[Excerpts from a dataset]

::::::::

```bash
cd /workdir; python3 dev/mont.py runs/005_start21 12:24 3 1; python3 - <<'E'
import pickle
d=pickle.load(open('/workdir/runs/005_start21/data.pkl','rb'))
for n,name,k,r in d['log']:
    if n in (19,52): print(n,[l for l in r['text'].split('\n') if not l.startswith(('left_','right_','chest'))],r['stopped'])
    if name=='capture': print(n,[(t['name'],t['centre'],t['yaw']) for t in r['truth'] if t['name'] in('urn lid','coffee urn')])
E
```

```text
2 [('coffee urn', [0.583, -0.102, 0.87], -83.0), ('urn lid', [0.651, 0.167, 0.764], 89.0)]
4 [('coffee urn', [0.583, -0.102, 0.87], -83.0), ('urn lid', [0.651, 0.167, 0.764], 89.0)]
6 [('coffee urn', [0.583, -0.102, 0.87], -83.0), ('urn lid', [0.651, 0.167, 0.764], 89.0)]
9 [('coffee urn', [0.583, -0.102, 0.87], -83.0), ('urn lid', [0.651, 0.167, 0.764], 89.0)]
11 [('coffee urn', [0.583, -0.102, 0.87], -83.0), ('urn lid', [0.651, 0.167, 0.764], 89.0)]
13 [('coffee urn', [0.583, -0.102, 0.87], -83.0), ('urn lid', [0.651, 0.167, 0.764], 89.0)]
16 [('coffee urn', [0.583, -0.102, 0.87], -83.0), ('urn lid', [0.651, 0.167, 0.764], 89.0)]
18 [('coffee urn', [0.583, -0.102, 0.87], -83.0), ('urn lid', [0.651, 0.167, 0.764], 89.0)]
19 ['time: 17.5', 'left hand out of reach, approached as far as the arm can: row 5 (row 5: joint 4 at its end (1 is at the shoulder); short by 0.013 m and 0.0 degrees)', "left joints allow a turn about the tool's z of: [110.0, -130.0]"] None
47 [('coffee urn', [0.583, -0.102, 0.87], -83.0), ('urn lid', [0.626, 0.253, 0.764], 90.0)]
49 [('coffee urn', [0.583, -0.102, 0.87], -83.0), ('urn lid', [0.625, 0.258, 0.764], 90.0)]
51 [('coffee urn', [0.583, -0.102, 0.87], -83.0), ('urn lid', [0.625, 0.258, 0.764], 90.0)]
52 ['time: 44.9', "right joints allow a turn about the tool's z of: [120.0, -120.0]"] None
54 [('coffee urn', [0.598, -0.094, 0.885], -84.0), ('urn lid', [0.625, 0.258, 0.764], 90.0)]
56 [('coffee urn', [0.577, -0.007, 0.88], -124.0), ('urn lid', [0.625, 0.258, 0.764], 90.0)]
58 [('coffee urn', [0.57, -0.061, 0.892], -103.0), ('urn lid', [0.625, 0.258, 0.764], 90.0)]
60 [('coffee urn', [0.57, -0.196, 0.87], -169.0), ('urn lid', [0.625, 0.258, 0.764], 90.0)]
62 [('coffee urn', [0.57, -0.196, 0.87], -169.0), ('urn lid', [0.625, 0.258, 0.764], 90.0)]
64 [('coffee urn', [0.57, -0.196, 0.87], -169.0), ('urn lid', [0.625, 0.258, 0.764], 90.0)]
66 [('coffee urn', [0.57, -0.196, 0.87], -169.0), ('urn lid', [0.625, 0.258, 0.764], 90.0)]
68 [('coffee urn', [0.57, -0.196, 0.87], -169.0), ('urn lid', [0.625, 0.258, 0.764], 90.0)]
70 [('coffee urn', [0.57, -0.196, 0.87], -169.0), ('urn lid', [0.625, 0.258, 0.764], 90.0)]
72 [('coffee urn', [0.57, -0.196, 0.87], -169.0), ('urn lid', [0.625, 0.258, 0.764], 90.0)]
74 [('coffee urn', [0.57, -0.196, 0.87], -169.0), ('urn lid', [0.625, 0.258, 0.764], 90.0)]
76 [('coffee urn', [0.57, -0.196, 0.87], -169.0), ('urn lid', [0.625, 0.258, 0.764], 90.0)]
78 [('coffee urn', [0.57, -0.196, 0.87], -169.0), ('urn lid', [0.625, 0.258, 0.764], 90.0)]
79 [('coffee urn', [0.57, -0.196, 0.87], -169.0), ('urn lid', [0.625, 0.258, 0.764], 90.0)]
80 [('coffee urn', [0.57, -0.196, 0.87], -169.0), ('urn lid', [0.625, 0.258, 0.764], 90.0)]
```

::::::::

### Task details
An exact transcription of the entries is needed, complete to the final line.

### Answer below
```bash
cd /workdir; python3 dev/mont.py runs/005_start21 12:24 3 1; python3 - <<'E'
import pickle
d=pickle.load(open('/workdir/runs/005_start21/data.pkl','rb'))
for n,name,k,r in d['log']:
    if n in (19,52): print(n,[l for l in r['text'].split('\n') if not l.startswith(('left_','right_','chest'))],r['stopped'])
    if name=='capture': print(n,[(t['name'],t['centre'],t['yaw']) for t in r['truth'] if t['name'] in('urn lid','coffee urn')])
E
```

```text
2 [('coffee urn', [0.583, -0.102, 0.87], -83.0), ('urn lid', [0.651, 0.167, 0.764], 89.0)]
4 [('coffee urn', [0.583, -0.102, 0.87], -83.0), ('urn lid', [0.651, 0.167, 0.764], 89.0)]
6 [('coffee urn', [0.583, -0.102, 0.87], -83.0), ('urn lid', [0.651, 0.167, 0.764], 89.0)]
9 [('coffee urn', [0.583, -0.102, 0.87], -83.0), ('urn lid', [0.651, 0.167, 0.764], 89.0)]
11 [('coffee urn', [0.583, -0.102, 0.87], -83.0), ('urn lid', [0.651, 0.167, 0.764], 89.0)]
13 [('coffee urn', [0.583, -0.102, 0.87], -83.0), ('urn lid', [0.651, 0.167, 0.764], 89.0)]
16 [('coffee urn', [0.583, -0.102, 0.87], -83.0), ('urn lid', [0.651, 0.167, 0.764], 89.0)]
18 [('coffee urn', [0.583, -0.102, 0.87], -83.0), ('urn lid', [0.651, 0.167, 0.764], 89.0)]
19 ['time: 17.5', 'left hand out of reach, approached as far as the arm can: row 5 (row 5: joint 4 at its end (1 is at the shoulder); short by 0.013 m and 0.0 degrees)', "left joints allow a turn about the tool's z of: [110.0, -130.0]"] None
47 [('coffee urn', [0.583, -0.102, 0.87], -83.0), ('urn lid', [0.626, 0.253, 0.764], 90.0)]
49 [('coffee urn', [0.583, -0.102, 0.87], -83.0), ('urn lid', [0.625, 0.258, 0.764], 90.0)]
51 [('coffee urn', [0.583, -0.102, 0.87], -83.0), ('urn lid', [0.625, 0.258, 0.764], 90.0)]
52 ['time: 44.9', "right joints allow a turn about the tool's z of: [120.0, -120.0]"] None
54 [('coffee urn', [0.598, -0.094, 0.885], -84.0), ('urn lid', [0.625, 0.258, 0.764], 90.0)]
56 [('coffee urn', [0.577, -0.007, 0.88], -124.0), ('urn lid', [0.625, 0.258, 0.764], 90.0)]
58 [('coffee urn', [0.57, -0.061, 0.892], -103.0), ('urn lid', [0.625, 0.258, 0.764], 90.0)]
60 [('coffee urn', [0.57, -0.196, 0.87], -169.0), ('urn lid', [0.625, 0.258, 0.764], 90.0)]
62 [('coffee urn', [0.57, -0.196, 0.87], -169.0), ('urn lid', [0.625, 0.258, 0.764], 90.0)]
64 [('coffee urn', [0.57, -0.196, 0.87], -169.0), ('urn lid', [0.625, 0.258, 0.764], 90.0)]
66 [('coffee urn', [0.57, -0.196, 0.87], -169.0), ('urn lid', [0.625, 0.258, 0.764], 90.0)]
68 [('coffee urn', [0.57, -0.196, 0.87], -169.0), ('urn lid', [0.625, 0.258, 0.764], 90.0)]
70 [('coffee urn', [0.57, -0.196, 0.87], -169.0), ('urn lid', [0.625, 0.258, 0.764], 90.0)]
72 [('coffee urn', [0.57, -0.196, 0.87], -169.0), ('urn lid', [0.625, 0.258, 0.764], 90.0)]
74 [('coffee urn', [0.57, -0.196, 0.87], -169.0), ('urn lid', [0.625, 0.258, 0.764], 90.0)]
76 [('coffee urn', [0.57, -0.196, 0.87], -169.0), ('urn lid', [0.625, 0.258, 0.764], 90.0)]
78 [('coffee urn', [0.57, -0.196, 0.87], -169.0), ('urn lid', [0.625, 0.258, 0.764], 90.0)]
79 [('coffee urn', [0.57, -0.196, 0.87], -169.0), ('urn lid', [0.625, 0.258, 0.764], 90.0)]
80 [('coffee urn', [0.57, -0.196, 0.87], -169.0), ('urn lid', [0.625, 0.258, 0.764], 90.0)]
```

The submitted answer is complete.